イッセイ・ミヤケは数カ所に映像のみの展示でこれも物足りない。たぶん同じ美術館で既に大きな個展をやったので、本人が「もういいです」と言ったのかもしれない。川久保玲は83年のものが2点あったが、やはり今見てもカッコいい。彼女の90年代のものもよかった。

ほかは90年代以降になると、私にはよくわからない。ユニクロがフリースやリサイクルも含めて3カ所に展示してあったのに、無印がゼロだったのはおかしいと思った。今はユニクロに太刀打ちできないけれど、かつて明らかに無印は「文化革命」だったのだが。
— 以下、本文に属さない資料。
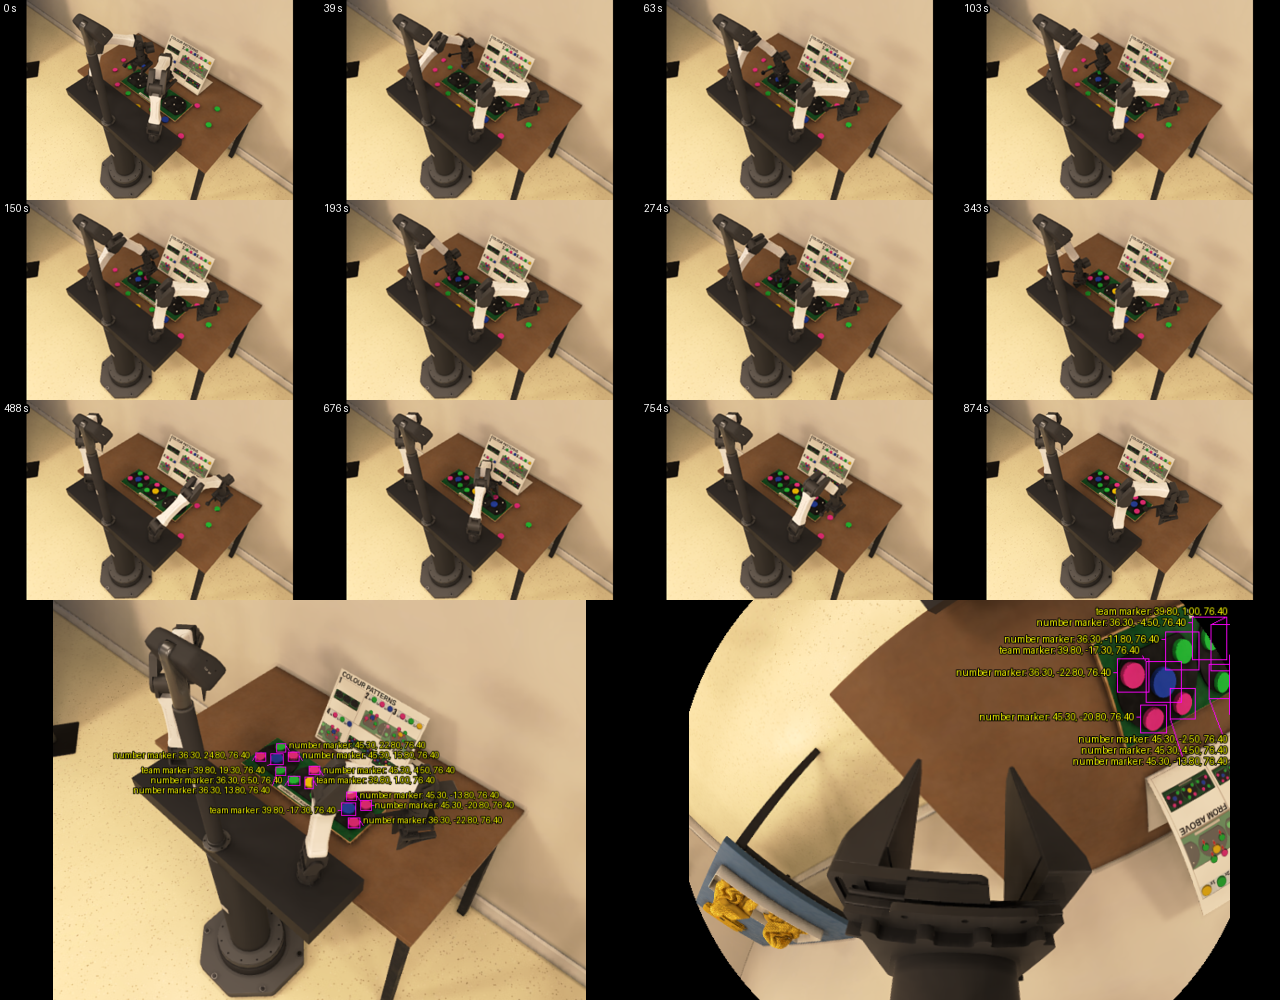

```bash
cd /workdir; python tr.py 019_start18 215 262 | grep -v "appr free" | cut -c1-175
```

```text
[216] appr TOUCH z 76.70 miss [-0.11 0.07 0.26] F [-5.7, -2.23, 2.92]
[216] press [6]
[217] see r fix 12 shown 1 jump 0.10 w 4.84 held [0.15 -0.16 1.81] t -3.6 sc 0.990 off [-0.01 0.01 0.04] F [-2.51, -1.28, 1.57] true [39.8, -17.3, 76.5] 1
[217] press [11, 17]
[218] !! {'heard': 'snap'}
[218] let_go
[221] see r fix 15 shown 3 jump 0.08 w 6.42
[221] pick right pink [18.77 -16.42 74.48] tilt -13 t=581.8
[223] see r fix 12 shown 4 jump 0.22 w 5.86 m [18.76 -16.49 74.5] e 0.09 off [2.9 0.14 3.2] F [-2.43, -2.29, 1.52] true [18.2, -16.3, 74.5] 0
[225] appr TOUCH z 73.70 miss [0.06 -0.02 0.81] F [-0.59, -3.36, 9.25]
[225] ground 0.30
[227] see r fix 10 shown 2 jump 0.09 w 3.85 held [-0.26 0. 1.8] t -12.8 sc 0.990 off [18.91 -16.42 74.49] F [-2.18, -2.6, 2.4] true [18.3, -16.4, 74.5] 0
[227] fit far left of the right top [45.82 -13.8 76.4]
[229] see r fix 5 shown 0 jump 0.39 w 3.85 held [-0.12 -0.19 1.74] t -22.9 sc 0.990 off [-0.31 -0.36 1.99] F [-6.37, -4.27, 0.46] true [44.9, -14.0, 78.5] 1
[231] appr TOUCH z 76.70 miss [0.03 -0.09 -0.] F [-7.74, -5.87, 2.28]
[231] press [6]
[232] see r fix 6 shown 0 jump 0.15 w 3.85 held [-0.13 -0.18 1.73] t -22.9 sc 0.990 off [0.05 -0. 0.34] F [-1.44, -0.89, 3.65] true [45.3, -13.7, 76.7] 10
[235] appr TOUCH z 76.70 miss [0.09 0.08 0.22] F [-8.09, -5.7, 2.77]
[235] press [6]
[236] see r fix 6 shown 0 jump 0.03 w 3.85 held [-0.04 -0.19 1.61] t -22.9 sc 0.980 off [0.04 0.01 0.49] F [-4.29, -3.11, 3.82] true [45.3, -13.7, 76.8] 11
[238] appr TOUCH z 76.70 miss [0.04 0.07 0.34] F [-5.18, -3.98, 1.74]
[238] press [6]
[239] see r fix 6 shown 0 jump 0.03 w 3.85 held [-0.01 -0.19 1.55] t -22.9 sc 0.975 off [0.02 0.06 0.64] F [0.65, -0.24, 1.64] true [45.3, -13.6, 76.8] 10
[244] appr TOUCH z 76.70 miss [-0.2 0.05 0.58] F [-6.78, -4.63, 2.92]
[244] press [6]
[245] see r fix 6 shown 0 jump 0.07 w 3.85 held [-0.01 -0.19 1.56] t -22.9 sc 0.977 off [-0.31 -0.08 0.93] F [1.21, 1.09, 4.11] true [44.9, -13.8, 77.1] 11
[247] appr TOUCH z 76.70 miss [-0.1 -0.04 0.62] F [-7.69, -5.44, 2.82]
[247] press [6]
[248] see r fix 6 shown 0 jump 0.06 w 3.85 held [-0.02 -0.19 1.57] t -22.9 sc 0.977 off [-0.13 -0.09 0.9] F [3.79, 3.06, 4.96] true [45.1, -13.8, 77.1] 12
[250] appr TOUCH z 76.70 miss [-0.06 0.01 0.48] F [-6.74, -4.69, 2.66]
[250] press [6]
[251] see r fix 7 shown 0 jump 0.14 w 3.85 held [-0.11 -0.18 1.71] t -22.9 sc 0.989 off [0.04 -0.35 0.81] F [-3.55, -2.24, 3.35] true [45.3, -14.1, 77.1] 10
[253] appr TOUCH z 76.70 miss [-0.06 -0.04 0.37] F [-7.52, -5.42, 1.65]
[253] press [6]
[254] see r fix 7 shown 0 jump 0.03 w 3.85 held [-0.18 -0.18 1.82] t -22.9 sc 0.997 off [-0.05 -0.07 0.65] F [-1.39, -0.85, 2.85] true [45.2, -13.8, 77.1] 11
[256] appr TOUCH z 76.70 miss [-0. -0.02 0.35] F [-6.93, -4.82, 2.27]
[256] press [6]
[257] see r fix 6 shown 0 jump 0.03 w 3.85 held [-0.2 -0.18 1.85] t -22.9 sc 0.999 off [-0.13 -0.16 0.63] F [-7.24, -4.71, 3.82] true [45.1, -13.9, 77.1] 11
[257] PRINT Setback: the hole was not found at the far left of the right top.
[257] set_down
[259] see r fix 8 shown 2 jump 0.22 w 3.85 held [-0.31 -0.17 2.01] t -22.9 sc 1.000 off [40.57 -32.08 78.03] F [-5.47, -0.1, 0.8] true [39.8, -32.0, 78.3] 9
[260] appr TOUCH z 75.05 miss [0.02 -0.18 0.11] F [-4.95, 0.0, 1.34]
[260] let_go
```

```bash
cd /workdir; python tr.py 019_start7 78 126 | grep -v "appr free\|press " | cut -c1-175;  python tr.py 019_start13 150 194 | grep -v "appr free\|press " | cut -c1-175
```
これだけ文句を言いたくなるという点でも、興味深い展覧会だった。

|

« 『オキナワ サントス』の意味 | トップページ | 留学生と見る日本映画:その(2) »

文化・芸術」カテゴリの記事

コメント

コメントを書く



(ウェブ上には掲載しません)


コメントは記事投稿者が公開するまで表示されません。



« 『オキナワ サントス』の意味 | トップページ | 留学生と見る日本映画:その(2) »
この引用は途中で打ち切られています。